Published online by Cambridge University Press: 28 March 2024
Introduction
Our ambition for this book is to bring together feminist and green criminology for the first time in a scholarly volume where all contributions are devoted to the project of gendering green criminology. The editorial team is comprised of experts in gender and crime and in green criminology/environmental harm. The idea for the edited collection, and some of the chapters, arose from a conference organised by the editors through the ‘Green Criminology’ and ‘Women, Crime and Criminal Justice’ Networks of the British Society of Criminology. That conference inspired us to expand the discussion and scope of inquiry into the gendering of green criminology.

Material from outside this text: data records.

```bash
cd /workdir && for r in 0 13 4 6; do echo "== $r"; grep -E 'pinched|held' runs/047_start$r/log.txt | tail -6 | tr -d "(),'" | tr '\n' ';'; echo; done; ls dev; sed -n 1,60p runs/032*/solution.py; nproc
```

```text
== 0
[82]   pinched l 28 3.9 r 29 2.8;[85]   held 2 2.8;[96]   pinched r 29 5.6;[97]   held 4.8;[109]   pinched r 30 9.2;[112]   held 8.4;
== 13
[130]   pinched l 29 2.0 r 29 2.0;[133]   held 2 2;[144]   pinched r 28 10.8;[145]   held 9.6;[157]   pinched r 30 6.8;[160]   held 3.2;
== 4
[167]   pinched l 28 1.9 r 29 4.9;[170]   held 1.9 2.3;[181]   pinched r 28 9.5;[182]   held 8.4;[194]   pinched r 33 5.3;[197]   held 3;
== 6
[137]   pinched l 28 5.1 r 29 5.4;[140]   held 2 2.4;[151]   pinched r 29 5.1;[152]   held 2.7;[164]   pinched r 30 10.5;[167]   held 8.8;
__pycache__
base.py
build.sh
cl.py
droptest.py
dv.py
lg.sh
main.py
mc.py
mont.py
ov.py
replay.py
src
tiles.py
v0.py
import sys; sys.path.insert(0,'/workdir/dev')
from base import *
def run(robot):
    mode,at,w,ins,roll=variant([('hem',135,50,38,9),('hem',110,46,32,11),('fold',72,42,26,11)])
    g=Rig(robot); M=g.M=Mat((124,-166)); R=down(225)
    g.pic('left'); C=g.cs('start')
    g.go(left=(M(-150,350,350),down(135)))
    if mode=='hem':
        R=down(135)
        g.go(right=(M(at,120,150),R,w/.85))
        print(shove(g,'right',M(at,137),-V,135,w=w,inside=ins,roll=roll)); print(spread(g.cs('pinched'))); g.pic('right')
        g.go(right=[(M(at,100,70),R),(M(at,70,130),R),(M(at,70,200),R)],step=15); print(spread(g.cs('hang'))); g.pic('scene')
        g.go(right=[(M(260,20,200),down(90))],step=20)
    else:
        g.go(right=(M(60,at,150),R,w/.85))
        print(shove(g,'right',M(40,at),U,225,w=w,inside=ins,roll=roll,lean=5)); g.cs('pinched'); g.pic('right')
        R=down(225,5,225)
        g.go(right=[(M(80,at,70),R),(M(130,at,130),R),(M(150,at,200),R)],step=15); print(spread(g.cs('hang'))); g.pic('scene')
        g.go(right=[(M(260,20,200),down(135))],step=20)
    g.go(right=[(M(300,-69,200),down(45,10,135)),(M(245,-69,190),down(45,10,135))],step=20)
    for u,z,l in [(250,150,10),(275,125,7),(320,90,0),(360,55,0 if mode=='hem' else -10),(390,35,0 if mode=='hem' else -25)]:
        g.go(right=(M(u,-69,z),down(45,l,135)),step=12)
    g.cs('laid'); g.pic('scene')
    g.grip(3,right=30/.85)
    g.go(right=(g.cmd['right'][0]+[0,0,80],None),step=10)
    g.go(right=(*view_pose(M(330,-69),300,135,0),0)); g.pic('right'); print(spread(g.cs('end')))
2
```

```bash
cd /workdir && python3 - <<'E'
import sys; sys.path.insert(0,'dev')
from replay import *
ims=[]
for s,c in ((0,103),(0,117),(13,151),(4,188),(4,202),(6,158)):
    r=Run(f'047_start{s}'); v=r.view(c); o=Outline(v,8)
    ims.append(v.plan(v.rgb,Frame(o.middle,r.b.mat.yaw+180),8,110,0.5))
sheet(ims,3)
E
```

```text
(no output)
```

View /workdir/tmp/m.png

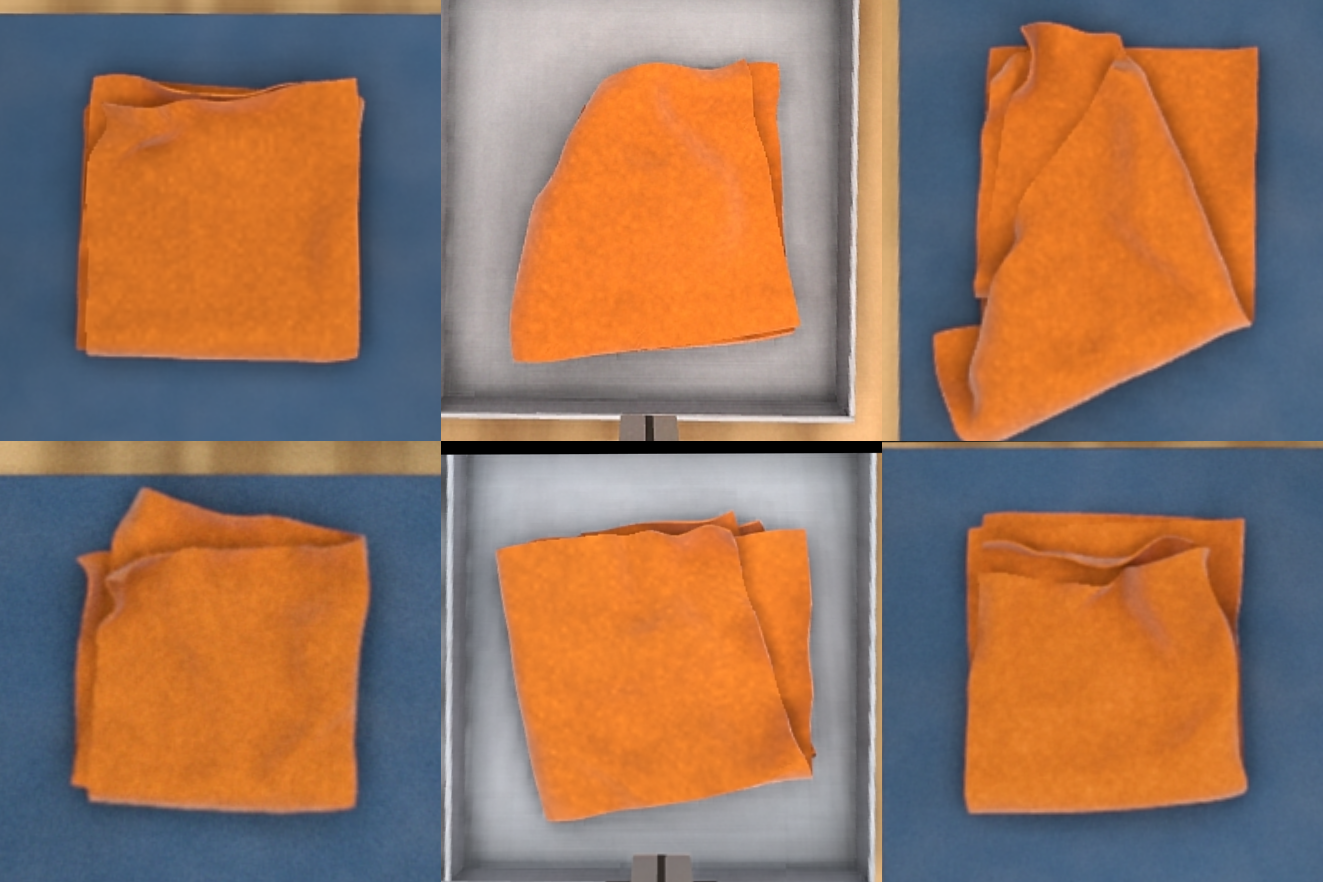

As a collective of scholars, we cannot help but observe how research in the green criminological field has proliferated. There is a growing body of theoretical thinking and imaginative and robust research arising out of thick descriptive and in-depth narrative accounts, ethnographies and visual methodologies. Much of this newfound knowledge and emerging qualitative data flows from a variety of sources in support of the often distinct, but nevertheless complex, developing picture of the patterns to environmental harms and green crimes and victimisations. The gendered nature of these patterns is especially evident, concerning and often exacerbated by a range of factors. Our starting point – gendering the problems – demands that we properly situate our thinking within a broader intersectional framework where these complex patterns are excavated early in the life of this new direction for green criminology. Consequently, we are confident that this book, Gendering Green Criminology, is a timely publication. Our theoretical perspective thus starts out as feminist and green, and this informs our trilogy of aims. First, while the contents of the volume inevitably present compelling evidence attesting to the gender patterning to, and gendered nature of, green crimes and environmental harms, our aim goes well beyond illustrating these features. Second, we illustrate the gendered impacts of these problems and the gendered nature of harm and victimisation caused and experienced in different contexts and in different parts of the globe. Our ambition extends further so that, third, we examine the gendered nature of resistance and aftermath recovery, thus allowing us to offer an informed critical understanding and appreciation of how to ameliorate the harms currently being experienced.